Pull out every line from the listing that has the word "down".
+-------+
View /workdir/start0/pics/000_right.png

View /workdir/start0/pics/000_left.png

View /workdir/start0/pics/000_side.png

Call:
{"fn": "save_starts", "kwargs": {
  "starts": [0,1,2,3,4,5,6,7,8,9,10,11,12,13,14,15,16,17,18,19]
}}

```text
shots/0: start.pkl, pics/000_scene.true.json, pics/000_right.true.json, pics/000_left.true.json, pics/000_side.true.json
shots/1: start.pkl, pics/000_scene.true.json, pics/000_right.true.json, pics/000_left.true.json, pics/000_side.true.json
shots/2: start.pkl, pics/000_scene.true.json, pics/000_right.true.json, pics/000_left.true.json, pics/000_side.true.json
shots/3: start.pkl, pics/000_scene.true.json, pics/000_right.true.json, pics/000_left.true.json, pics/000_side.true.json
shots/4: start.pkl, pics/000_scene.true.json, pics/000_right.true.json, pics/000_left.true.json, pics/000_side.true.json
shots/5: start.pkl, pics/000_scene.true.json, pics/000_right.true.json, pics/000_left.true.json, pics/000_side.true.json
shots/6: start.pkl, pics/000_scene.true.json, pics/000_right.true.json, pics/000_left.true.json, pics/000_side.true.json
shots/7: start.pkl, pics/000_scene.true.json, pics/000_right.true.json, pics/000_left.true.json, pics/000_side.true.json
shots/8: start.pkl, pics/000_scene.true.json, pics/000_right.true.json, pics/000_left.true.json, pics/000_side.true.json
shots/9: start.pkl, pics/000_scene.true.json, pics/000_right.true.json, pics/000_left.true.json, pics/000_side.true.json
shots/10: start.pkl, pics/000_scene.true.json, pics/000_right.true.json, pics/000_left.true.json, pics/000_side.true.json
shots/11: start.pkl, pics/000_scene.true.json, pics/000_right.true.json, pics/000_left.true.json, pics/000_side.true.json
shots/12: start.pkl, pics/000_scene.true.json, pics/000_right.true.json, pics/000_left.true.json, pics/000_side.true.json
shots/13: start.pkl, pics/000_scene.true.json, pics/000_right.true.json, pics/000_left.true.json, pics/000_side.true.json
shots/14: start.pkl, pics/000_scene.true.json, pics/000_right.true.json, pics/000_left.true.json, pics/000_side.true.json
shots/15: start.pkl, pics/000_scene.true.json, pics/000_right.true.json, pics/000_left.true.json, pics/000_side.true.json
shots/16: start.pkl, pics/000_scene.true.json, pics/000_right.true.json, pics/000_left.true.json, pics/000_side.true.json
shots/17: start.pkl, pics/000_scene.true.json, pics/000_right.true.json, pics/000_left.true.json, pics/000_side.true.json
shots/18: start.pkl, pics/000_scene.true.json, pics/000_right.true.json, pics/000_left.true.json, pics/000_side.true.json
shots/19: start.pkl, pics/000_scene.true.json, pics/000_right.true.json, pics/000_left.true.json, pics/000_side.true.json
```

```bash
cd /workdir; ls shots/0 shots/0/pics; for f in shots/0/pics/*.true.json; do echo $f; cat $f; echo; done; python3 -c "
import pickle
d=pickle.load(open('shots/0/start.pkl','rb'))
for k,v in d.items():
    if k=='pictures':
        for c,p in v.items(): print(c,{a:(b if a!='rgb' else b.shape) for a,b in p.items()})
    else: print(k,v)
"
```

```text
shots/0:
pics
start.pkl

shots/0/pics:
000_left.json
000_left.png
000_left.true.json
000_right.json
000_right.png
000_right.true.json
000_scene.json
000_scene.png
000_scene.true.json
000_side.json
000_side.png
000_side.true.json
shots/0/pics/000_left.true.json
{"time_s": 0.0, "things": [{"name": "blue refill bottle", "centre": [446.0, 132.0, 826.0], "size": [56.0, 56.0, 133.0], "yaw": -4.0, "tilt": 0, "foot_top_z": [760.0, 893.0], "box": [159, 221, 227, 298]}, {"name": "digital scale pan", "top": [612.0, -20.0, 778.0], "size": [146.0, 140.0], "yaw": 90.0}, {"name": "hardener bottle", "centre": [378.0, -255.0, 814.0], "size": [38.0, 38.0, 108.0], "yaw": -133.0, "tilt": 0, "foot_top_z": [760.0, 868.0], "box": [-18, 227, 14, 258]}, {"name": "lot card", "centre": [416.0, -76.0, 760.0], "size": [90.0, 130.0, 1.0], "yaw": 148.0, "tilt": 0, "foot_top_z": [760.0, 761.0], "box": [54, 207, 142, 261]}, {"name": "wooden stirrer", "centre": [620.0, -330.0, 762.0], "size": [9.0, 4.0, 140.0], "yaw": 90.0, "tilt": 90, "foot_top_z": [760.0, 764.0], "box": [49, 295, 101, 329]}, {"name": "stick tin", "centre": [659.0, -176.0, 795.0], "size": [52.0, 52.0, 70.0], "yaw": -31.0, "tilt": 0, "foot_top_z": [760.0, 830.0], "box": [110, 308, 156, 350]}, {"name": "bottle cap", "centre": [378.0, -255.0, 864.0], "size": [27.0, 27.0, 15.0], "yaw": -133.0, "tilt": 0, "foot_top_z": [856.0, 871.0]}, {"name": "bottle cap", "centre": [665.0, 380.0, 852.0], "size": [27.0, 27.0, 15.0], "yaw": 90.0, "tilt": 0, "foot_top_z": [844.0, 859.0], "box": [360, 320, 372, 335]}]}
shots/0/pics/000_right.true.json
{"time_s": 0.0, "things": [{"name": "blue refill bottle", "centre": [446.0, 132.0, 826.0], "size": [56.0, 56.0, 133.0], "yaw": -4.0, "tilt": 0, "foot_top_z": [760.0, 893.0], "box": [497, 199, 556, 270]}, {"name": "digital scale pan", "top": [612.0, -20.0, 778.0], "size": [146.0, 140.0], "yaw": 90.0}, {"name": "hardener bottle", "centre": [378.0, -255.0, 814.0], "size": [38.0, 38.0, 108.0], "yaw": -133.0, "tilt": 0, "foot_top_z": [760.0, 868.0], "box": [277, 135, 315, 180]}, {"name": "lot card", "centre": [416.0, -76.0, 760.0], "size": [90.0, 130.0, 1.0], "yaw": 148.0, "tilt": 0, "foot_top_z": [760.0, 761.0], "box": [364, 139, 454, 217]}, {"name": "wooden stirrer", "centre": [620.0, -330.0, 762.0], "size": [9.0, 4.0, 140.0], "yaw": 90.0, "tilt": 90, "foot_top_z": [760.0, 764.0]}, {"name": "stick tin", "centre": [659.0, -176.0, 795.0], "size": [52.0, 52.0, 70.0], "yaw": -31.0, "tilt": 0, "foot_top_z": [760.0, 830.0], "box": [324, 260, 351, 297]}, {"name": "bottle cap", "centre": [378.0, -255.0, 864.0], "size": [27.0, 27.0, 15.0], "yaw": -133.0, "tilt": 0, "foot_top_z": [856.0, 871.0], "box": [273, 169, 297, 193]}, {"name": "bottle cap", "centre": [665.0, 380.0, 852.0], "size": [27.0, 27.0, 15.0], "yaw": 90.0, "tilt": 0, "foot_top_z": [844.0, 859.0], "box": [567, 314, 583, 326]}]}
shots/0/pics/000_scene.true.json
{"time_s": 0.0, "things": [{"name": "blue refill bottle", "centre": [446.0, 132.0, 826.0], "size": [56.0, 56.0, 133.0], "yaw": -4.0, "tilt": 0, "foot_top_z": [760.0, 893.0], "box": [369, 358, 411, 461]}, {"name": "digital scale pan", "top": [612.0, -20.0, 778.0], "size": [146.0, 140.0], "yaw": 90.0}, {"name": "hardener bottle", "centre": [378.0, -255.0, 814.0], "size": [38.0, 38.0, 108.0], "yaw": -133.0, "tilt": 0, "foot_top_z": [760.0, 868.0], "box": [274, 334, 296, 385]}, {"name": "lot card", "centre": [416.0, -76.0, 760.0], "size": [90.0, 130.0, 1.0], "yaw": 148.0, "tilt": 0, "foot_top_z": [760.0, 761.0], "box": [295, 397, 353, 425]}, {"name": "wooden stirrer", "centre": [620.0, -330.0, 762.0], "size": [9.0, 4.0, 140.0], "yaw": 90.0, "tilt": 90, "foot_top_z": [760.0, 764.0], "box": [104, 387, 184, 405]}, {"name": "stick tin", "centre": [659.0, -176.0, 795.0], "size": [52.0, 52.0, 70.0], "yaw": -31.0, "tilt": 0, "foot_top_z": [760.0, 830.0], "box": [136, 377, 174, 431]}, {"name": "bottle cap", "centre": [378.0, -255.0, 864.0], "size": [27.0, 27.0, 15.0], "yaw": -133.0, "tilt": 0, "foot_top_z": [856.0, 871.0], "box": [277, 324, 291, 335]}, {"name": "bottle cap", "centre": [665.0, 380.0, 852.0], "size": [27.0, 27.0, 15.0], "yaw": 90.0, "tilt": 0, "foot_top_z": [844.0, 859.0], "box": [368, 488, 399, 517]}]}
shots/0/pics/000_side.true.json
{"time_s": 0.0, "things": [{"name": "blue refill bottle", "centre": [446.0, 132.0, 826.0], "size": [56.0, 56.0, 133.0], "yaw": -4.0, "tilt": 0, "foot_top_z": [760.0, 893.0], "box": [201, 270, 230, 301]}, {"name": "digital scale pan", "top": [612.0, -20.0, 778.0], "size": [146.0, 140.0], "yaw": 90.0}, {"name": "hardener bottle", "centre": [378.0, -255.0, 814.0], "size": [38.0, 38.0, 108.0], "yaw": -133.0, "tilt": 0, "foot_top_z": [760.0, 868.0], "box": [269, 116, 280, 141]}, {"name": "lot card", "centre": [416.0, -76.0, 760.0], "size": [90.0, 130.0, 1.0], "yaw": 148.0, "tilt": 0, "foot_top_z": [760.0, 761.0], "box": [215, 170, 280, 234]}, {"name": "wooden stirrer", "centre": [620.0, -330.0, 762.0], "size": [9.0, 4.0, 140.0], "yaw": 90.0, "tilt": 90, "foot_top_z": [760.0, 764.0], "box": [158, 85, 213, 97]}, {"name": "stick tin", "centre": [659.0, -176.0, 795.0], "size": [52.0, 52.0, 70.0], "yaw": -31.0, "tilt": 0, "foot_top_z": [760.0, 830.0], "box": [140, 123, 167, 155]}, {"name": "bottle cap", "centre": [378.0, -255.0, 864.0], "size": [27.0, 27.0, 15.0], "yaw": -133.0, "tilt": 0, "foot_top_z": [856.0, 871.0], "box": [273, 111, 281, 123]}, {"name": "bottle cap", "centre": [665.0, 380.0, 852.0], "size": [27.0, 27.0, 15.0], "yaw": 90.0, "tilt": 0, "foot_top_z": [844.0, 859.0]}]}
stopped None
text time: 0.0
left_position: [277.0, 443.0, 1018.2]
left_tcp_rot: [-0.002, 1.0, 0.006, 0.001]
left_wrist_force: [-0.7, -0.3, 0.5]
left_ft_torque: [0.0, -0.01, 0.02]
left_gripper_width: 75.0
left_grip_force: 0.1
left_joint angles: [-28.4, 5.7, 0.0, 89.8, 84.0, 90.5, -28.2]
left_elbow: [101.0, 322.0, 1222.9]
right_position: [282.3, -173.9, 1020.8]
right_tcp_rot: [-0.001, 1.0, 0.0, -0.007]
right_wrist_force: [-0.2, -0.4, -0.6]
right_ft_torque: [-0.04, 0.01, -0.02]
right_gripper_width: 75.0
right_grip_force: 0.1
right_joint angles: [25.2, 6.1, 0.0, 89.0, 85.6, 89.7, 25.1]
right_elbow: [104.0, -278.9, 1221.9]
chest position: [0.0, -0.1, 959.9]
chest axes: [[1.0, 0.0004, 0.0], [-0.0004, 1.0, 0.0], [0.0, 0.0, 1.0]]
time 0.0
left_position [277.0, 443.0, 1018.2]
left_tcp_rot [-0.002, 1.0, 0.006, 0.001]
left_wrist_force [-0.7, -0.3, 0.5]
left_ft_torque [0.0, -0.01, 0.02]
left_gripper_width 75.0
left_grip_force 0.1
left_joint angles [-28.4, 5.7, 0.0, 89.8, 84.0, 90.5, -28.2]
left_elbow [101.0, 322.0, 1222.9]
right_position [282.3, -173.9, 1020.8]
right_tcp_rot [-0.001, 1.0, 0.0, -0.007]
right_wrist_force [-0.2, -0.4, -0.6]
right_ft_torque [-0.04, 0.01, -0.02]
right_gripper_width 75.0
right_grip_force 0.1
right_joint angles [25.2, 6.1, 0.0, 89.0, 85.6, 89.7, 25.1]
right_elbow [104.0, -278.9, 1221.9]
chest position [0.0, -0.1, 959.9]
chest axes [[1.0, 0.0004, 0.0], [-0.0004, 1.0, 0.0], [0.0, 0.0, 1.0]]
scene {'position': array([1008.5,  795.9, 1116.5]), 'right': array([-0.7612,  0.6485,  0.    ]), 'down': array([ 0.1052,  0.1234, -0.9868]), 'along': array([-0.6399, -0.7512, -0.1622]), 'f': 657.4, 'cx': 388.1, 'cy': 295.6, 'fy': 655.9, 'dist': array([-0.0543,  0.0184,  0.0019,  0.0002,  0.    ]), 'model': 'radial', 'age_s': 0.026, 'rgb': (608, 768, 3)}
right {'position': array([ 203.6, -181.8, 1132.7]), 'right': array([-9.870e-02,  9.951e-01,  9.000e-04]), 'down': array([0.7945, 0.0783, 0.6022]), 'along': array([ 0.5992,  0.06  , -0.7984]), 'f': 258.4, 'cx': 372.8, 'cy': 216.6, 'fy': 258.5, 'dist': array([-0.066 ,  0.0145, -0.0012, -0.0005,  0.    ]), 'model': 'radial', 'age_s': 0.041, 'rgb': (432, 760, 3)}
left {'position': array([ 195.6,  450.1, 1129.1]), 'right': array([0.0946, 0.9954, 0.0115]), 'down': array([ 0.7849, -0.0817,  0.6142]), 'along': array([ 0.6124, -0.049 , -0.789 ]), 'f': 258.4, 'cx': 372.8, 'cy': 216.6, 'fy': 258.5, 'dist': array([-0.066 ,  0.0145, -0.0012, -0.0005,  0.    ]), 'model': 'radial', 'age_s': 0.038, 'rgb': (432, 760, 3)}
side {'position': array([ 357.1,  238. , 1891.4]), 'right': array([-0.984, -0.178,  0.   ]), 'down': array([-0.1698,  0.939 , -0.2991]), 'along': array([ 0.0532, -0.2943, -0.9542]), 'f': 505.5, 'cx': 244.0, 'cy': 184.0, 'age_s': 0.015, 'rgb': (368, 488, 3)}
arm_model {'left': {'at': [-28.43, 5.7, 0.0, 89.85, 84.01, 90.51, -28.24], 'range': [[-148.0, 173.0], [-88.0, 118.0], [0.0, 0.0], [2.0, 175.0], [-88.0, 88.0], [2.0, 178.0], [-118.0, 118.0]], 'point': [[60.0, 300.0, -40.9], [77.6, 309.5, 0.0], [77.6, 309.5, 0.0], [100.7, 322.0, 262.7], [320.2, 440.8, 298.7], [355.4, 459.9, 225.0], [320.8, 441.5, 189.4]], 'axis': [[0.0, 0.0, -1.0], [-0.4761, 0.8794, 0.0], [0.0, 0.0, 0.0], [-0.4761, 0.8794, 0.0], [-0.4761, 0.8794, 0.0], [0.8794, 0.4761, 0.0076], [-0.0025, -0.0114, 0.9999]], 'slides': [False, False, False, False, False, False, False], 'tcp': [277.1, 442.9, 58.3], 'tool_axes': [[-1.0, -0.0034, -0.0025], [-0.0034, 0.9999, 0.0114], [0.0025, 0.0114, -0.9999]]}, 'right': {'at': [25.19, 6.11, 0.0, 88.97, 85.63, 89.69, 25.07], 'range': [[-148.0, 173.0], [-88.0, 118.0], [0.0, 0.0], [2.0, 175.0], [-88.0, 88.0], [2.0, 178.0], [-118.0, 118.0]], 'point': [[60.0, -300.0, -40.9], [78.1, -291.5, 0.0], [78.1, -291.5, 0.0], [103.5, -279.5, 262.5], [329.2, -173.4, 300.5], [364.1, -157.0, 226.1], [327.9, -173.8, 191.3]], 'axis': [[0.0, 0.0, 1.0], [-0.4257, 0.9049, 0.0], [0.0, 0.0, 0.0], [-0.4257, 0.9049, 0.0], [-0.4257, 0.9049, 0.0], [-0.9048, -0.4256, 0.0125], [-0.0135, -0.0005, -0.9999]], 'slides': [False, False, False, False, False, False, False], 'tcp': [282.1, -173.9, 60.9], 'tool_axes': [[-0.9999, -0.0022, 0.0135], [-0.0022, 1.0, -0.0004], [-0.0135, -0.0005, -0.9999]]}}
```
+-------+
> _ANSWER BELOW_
scene {'position': array([1008.5,  795.9, 1116.5]), 'right': array([-0.7612,  0.6485,  0.    ]), 'down': array([ 0.1052,  0.1234, -0.9868]), 'along': array([-0.6399, -0.7512, -0.1622]), 'f': 657.4, 'cx': 388.1, 'cy': 295.6, 'fy': 655.9, 'dist': array([-0.0543,  0.0184,  0.0019,  0.0002,  0.    ]), 'model': 'radial', 'age_s': 0.026, 'rgb': (608, 768, 3)}
right {'position': array([ 203.6, -181.8, 1132.7]), 'right': array([-9.870e-02,  9.951e-01,  9.000e-04]), 'down': array([0.7945, 0.0783, 0.6022]), 'along': array([ 0.5992,  0.06  , -0.7984]), 'f': 258.4, 'cx': 372.8, 'cy': 216.6, 'fy': 258.5, 'dist': array([-0.066 ,  0.0145, -0.0012, -0.0005,  0.    ]), 'model': 'radial', 'age_s': 0.041, 'rgb': (432, 760, 3)}
left {'position': array([ 195.6,  450.1, 1129.1]), 'right': array([0.0946, 0.9954, 0.0115]), 'down': array([ 0.7849, -0.0817,  0.6142]), 'along': array([ 0.6124, -0.049 , -0.789 ]), 'f': 258.4, 'cx': 372.8, 'cy': 216.6, 'fy': 258.5, 'dist': array([-0.066 ,  0.0145, -0.0012, -0.0005,  0.    ]), 'model': 'radial', 'age_s': 0.038, 'rgb': (432, 760, 3)}
side {'position': array([ 357.1,  238. , 1891.4]), 'right': array([-0.984, -0.178,  0.   ]), 'down': array([-0.1698,  0.939 , -0.2991]), 'along': array([ 0.0532, -0.2943, -0.9542]), 'f': 505.5, 'cx': 244.0, 'cy': 184.0, 'age_s': 0.015, 'rgb': (368, 488, 3)}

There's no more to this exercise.